Thus, use of this technique with stratification into quintiles eliminates
selection bias between 2 treatment groups.15
In our study, propensity score analysis was
first used to assess treatment effect between patients receiving combined
therapy vs radiation alone. To identify variables that were unbalanced between
the 2 treatment groups, bivariate screening was performed for all potential
confounding covariates that potentially impact on treatment decision. A
multiple logistic regression was performed in a stepwise fashion to determine
important predictors of treatment selection. A logistic regression model was
then fit with variables found to be significant (P<.15) in the logistic analysis. The area under the
receiver operating characteristic curve for this regression model was 0.76,
indicating good discrimination between patients receiving combined vs single
therapy. With this model, a propensity score was calculated for each patient
that predicts the likelihood of being initially treated with combined surgery
and radiation therapy vs radiation alone.19 Patients were then
sorted by propensity score and clustered into quintiles accordingly. Bivariate
screening and logistic regression were then performed within each quintile to
identify any remaining bias among covariates after stratification by propensity
score. The effect of treatment assignment on 5-year survival was then analyzed
within each quintile. The Mantel-Haenszel odds ratio was calculated in addition
to the Cochran-Mantel-Haenszel (CMH) 2. The Mantel-Haenszel odds ratio represents a
composite of the 5 odds ratios derived from each quintile, and the CMH 2
reflects the statistical significance of the odds ratio. The Breslow-Day test,
which indicates whether there is homogeneity of the odds ratios among the 5
quintiles, was also performed.20
The same process described above was then
repeated for the comparison of combined therapy vs surgery alone. A similar
regression model was fit with significant covariates. The area under the
receiver operating characteristic curve for this model was 0.67, indicating
good discrimination of treatment options. Similar analysis to estimate the
effect of treatment assignment was then performed after estimation of the
propensity scores and stratification into propensity quintiles.
Conjunctive Consolidation
An alternative multivariable technique produces clusters of patients through
conjunctive consolidation and is exemplified by the TNM staging systems.12 Use of conjunctive
consolidation to evaluate treatment effect has been previously described.12 Under this system,
patients are stratified according to values of the prognostic covariates (such
as TNM, age, comorbidity, etc). With the addition of each new variable, the
number of strata grows and the number of patients within each stratum
decreases. The problem with addition of numerous variables is the exponential
growth in the number of stratified groups of patients, making further analysis
of patients within each group difficult. Through conjunctive consolidation,
groups of categories are clustered by means of unions and intersections of
Boolean algebra.12 This process is the
cross-table analysis of the conjoined effect of 2 variables on the outcome of
interest. Each conjoined cell contains patients with similar values for the 2
variables being conjoined. Adjacent cells can then be combined according to
clinical and statistical similarity. This allows for the inclusion of numerous
clinical factors while avoiding the subsequent increase in number of
categories.
To assemble data for evaluating the prognostic
covariates, patients were combined according to a therapeutic "nil
hypothesis," as previously described.12 This makes a
tentative clinical assumption that treatment had no effect on a patient's
clinical course. With this assumption made, the data were combined for all
patients regardless of treatment. Patients were then categorized according to
their nontherapeutic prognostic covariates, and survival outcomes were then
analyzed for each category. After prognostic factors were consolidated
according to the nil hypothesis, the impact of different treatment options was
explored for patients within given stages.

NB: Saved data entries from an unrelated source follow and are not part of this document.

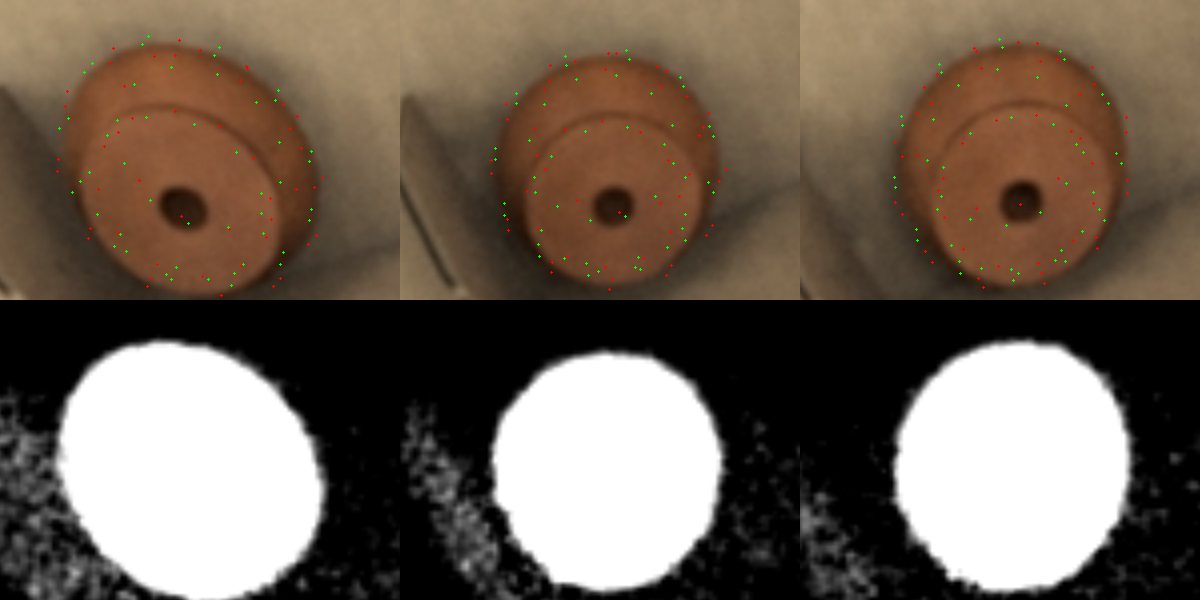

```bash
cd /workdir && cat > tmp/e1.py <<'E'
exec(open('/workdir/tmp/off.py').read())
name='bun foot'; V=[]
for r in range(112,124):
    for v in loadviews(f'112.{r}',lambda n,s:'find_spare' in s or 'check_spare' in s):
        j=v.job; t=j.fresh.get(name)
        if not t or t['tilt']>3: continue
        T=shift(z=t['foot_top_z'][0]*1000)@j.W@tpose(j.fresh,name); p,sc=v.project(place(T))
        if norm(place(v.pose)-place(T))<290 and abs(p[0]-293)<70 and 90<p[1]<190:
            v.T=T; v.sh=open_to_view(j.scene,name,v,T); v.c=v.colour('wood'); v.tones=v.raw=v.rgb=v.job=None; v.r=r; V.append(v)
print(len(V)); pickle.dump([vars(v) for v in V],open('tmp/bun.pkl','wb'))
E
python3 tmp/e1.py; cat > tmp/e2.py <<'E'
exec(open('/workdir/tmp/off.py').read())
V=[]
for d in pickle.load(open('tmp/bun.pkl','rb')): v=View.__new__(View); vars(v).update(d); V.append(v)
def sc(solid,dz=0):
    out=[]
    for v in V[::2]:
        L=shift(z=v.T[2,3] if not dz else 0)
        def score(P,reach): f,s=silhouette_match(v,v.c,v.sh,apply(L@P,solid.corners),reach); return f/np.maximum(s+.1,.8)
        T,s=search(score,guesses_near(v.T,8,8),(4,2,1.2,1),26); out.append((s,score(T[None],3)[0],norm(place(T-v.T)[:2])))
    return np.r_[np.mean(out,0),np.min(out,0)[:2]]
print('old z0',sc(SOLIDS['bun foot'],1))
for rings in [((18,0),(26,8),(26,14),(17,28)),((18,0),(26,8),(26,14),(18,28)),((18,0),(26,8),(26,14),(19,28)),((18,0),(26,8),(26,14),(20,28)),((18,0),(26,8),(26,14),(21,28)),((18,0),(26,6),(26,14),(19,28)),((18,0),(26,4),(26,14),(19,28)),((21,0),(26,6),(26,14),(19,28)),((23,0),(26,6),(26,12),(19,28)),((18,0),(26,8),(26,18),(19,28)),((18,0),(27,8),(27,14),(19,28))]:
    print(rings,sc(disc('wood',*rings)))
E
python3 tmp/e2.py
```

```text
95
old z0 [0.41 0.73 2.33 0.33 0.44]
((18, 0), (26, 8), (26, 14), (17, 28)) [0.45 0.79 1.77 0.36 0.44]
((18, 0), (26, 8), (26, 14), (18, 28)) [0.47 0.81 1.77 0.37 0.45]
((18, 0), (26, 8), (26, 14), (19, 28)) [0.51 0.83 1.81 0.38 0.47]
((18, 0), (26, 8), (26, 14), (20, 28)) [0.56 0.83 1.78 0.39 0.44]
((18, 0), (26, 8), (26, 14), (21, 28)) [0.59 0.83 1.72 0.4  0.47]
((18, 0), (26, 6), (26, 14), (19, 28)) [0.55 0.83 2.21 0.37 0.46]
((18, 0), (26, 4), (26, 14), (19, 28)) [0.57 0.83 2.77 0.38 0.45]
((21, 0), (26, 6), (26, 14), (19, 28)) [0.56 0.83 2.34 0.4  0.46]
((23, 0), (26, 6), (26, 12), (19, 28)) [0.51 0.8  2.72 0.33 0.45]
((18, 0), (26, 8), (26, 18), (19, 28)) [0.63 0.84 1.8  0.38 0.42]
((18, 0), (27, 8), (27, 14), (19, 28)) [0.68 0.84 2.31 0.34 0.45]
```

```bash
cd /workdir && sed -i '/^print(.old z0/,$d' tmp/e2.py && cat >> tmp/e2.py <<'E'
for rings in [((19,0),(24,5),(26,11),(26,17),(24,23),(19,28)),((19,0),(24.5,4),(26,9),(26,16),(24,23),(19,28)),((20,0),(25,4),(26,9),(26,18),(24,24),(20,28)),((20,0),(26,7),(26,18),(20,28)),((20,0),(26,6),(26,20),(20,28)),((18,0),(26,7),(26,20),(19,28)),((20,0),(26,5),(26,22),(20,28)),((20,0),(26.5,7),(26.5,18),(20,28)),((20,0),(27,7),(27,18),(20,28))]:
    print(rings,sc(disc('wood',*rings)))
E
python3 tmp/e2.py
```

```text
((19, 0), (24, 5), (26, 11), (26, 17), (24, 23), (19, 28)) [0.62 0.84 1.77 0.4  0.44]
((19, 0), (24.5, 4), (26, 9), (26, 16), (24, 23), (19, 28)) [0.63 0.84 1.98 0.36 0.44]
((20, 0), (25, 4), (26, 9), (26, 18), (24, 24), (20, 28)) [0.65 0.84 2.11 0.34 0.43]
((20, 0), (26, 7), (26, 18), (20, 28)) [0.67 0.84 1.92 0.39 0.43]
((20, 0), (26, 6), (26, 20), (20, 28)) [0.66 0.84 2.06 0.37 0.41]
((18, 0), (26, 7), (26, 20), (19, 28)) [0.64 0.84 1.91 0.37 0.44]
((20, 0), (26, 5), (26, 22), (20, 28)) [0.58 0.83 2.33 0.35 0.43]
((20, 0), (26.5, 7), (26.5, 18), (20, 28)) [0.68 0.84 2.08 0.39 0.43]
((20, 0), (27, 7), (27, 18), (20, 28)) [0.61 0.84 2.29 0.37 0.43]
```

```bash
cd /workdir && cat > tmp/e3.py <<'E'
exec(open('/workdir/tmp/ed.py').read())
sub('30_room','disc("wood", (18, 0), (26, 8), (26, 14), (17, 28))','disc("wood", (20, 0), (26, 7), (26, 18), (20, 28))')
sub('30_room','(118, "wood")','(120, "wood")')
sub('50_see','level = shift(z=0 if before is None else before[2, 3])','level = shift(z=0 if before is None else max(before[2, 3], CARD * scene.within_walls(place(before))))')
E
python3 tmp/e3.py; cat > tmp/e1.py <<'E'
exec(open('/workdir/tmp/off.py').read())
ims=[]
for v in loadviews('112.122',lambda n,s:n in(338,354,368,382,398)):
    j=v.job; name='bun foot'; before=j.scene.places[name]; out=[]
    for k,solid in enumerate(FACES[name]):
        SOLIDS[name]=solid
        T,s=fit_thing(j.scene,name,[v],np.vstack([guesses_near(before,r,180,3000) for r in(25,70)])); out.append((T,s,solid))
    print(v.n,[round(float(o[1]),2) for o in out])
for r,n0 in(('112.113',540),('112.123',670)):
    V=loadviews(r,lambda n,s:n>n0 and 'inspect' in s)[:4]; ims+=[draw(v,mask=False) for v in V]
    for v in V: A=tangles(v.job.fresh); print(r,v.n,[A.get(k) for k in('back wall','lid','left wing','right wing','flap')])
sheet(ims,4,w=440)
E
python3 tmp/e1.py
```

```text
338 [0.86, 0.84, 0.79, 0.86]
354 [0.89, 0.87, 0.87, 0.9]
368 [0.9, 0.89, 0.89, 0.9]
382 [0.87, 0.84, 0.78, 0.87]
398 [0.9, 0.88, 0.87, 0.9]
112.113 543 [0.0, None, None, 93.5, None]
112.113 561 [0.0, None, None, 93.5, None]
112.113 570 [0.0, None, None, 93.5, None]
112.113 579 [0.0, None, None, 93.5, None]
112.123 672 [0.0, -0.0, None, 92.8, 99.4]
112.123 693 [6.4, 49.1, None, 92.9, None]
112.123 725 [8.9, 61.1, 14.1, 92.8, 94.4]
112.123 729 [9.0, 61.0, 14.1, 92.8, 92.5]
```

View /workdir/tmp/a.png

In the present study, the technique of
conjunctive consolidation was first applied to combine 2 clinical variables,
age group and prognostic comorbidity, into a 3-category composite functional
staging system. Patients younger than 55 years with no comorbidity were
categorized as stage , those aged 55
to 69 years with no comorbidity as stage ,
and those older than 69 years or with prognostic comorbidity as stage . The cancer
variables of tumor size and presence of adenopathy were then combined to form a
composite tumor staging system (1, 2, and 3). Patients with T3,4 N0 disease
were combined with patients with T1 N1 disease into cancer stage 1; T2 N1 was
classified as stage 2; and T3,4 N1 was categorized as stage 3. The functional
stage and the tumor stage were next combined to create a composite clinical
severity staging system (A, B, C, and D). Stage 1 was classified as composite stage A. Stages 2 and 1 were combined
into composite stage B. Stages 3, 2, 3, 1, and 2 were combined
into stage C. Finally, stage 3 was
classified as stage D. With the use of conjunctive consolidation in this
manner, the 4 covariates of age, comorbidity, tumor size, and cervical
adenopathy were conjoined into a 4-category composite clinical severity staging
system.
The association between clinical severity stage
and 5-year survival was examined. There was a strong relationship that was both
clinically impressive and statistically significant. The 2 for linear trend was P
= .001. Next, treatment effect was examined within composite clinical severity
stage groups. Patients were grouped according to initial treatment within
composite stages. Survival rates were calculated for each treatment group by
composite stage. A 2 test
of significance was performed by comparing survival rates across the different
therapies within composite clinical severity staging groups. The
Mantel-Haenszel odds ratio was then calculated for each single modality
treatment vs combined therapy in addition to the CMH 2. The Breslow-Day test was also performed to verify
that the odds ratios derived from each stage were homogeneous.
The characteristics of the 532 study patients
are presented in Table 1.
The study population was 70% male, and more than 75% were white. Most patients
had either absent or mild comorbidity as well as symptom severity. More than
65% had evidence of cervical adenopathy and were equally divided between TNM
stage III and stage IV disease. Disease was most prevalent in the oropharynx
(40%), followed by the larynx (35%) and then the oral cavity (25%). The most
common initial treatment plan was combined surgery plus radiation (52%),
followed by radiation alone (25%) and then surgery alone (23%).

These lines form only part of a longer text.